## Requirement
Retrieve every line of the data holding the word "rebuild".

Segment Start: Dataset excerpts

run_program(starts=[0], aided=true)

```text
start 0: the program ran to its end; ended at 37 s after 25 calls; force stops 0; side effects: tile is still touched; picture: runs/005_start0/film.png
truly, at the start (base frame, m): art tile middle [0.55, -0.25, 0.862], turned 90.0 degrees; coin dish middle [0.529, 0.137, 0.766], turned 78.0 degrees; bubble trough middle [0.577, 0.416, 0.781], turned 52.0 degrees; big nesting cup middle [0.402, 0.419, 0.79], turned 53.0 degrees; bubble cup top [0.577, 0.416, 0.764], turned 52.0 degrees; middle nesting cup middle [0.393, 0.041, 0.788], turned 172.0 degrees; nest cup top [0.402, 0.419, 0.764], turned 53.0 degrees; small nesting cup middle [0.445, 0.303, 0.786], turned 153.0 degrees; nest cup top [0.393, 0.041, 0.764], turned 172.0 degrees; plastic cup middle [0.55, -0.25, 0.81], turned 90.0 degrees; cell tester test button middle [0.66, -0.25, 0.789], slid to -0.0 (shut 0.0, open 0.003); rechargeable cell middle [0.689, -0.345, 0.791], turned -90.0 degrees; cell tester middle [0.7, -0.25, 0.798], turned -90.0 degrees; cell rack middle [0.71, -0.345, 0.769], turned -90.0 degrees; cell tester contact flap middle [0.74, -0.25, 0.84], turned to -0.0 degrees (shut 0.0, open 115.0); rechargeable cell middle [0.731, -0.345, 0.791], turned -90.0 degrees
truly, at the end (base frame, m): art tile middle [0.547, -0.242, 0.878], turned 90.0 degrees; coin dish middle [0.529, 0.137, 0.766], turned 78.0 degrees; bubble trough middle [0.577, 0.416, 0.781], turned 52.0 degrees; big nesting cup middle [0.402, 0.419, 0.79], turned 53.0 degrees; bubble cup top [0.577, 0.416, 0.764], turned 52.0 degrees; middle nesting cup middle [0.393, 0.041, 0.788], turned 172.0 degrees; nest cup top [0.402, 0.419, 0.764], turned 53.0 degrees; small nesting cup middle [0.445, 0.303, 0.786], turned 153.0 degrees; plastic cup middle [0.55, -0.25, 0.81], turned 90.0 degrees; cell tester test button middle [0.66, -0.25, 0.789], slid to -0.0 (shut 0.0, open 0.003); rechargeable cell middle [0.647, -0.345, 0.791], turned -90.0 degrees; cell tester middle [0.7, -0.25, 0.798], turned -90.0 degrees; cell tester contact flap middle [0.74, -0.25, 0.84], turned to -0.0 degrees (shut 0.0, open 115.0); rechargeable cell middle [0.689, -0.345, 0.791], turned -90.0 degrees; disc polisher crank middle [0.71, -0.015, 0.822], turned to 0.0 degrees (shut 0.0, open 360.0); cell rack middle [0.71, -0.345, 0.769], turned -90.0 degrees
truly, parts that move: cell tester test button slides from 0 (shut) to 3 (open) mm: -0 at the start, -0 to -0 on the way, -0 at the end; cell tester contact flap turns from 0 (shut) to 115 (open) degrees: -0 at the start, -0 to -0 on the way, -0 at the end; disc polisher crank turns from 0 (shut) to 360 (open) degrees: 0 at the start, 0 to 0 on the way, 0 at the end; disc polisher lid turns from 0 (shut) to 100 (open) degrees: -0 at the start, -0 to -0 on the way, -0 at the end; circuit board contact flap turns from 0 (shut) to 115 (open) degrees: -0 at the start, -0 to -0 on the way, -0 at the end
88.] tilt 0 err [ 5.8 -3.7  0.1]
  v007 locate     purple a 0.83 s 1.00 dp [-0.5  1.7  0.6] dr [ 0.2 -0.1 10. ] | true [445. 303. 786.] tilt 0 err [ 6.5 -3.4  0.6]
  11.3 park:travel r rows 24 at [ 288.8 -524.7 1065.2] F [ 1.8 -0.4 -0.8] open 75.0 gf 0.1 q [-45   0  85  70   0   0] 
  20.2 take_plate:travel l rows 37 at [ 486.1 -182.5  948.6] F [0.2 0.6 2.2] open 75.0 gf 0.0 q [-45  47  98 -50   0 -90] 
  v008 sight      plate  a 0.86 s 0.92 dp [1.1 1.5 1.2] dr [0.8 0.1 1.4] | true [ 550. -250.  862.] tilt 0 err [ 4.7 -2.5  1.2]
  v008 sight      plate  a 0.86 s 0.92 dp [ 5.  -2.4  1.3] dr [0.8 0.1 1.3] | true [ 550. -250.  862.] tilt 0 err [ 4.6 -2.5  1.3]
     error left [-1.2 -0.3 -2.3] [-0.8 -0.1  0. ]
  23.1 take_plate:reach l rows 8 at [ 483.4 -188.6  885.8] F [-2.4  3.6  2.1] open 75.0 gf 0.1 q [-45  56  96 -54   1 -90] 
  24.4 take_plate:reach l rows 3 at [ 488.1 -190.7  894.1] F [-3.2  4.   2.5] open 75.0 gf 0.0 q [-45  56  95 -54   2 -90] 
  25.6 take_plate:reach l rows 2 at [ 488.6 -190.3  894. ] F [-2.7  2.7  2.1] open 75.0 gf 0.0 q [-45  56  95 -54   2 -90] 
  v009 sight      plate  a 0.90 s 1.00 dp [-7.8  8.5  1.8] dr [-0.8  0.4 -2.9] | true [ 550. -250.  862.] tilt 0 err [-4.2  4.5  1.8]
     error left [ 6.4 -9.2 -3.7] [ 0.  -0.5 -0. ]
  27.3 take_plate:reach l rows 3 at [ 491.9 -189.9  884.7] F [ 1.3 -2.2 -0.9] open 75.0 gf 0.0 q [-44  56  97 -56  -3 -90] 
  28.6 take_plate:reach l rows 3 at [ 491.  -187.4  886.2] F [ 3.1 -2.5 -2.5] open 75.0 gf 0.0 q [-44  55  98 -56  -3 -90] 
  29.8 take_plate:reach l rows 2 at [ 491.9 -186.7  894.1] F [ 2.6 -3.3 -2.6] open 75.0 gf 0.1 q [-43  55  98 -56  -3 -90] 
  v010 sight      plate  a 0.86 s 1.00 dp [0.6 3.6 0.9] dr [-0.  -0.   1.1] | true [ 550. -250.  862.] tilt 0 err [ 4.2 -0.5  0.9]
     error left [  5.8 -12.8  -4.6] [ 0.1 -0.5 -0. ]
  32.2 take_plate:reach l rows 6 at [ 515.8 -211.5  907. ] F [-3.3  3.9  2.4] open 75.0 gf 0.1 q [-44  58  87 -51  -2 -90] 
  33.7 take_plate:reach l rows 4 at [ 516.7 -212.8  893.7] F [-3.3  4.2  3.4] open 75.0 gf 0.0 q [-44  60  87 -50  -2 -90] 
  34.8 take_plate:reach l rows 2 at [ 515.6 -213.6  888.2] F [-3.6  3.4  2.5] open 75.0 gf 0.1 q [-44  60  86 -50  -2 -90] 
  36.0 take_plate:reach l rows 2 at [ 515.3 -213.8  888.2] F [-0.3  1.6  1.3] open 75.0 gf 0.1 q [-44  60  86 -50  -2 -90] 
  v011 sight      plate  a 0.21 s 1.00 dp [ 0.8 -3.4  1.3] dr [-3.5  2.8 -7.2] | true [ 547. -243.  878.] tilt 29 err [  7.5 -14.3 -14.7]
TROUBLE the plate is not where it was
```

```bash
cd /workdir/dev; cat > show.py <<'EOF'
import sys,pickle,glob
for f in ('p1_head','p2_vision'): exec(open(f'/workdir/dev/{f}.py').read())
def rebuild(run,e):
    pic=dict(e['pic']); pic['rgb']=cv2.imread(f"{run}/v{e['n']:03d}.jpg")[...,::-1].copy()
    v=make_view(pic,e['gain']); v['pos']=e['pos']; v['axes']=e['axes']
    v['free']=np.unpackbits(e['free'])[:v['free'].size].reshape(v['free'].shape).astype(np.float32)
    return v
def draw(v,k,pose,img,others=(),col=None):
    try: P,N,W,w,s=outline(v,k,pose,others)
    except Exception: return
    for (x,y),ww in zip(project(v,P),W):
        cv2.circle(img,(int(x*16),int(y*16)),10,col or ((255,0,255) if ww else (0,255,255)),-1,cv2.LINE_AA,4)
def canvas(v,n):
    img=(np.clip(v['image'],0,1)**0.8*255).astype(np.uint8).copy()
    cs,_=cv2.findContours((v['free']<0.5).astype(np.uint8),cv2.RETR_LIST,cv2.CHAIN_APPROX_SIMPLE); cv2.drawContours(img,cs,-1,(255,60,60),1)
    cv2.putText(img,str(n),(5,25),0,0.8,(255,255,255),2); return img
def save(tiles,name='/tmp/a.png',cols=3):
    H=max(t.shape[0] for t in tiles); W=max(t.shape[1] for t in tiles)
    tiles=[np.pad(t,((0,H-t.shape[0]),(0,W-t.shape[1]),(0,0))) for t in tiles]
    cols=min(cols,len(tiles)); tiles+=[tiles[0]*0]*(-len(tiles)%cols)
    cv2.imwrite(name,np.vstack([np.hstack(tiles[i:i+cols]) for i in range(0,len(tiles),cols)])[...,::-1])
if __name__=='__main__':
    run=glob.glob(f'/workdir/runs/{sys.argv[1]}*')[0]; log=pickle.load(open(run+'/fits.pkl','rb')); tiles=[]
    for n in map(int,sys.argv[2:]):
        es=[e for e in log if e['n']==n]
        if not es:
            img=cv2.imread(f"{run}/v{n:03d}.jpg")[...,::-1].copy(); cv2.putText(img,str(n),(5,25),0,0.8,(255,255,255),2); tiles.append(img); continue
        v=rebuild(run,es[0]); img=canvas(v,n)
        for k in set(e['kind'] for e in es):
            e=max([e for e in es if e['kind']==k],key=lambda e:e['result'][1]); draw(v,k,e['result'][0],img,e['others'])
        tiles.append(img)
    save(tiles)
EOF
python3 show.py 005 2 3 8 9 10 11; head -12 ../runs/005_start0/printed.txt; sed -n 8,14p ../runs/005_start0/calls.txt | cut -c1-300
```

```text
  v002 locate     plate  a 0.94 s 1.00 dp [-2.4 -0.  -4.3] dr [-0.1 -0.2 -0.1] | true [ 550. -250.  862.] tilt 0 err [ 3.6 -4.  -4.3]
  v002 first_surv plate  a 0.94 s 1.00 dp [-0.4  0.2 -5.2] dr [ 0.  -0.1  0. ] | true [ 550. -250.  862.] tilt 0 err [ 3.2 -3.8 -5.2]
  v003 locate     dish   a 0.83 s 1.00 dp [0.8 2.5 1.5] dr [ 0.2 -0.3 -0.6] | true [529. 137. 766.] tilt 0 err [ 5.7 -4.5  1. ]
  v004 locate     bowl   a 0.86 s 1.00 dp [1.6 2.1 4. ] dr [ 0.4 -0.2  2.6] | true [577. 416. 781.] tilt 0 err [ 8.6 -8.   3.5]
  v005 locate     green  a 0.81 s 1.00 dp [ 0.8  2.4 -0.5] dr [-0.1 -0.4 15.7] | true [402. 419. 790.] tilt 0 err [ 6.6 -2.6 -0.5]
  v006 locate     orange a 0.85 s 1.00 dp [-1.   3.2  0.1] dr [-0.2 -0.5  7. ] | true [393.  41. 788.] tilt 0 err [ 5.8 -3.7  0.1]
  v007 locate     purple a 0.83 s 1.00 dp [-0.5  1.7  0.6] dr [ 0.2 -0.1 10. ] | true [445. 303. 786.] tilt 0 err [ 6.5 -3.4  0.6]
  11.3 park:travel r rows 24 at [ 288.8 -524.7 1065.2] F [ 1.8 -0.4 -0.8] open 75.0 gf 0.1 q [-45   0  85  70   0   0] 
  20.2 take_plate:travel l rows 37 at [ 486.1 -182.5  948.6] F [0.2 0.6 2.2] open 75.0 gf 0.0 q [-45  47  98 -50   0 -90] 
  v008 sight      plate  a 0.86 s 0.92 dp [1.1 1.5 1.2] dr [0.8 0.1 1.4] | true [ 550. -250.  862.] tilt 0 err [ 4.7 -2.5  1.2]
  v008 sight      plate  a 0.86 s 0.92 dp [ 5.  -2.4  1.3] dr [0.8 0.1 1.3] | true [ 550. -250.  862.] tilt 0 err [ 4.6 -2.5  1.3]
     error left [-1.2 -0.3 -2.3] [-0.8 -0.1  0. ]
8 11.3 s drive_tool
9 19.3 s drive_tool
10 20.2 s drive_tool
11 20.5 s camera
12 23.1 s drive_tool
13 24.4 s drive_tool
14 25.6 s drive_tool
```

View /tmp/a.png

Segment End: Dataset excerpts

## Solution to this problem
def rebuild(run,e):
        v=rebuild(run,es[0]); img=canvas(v,n)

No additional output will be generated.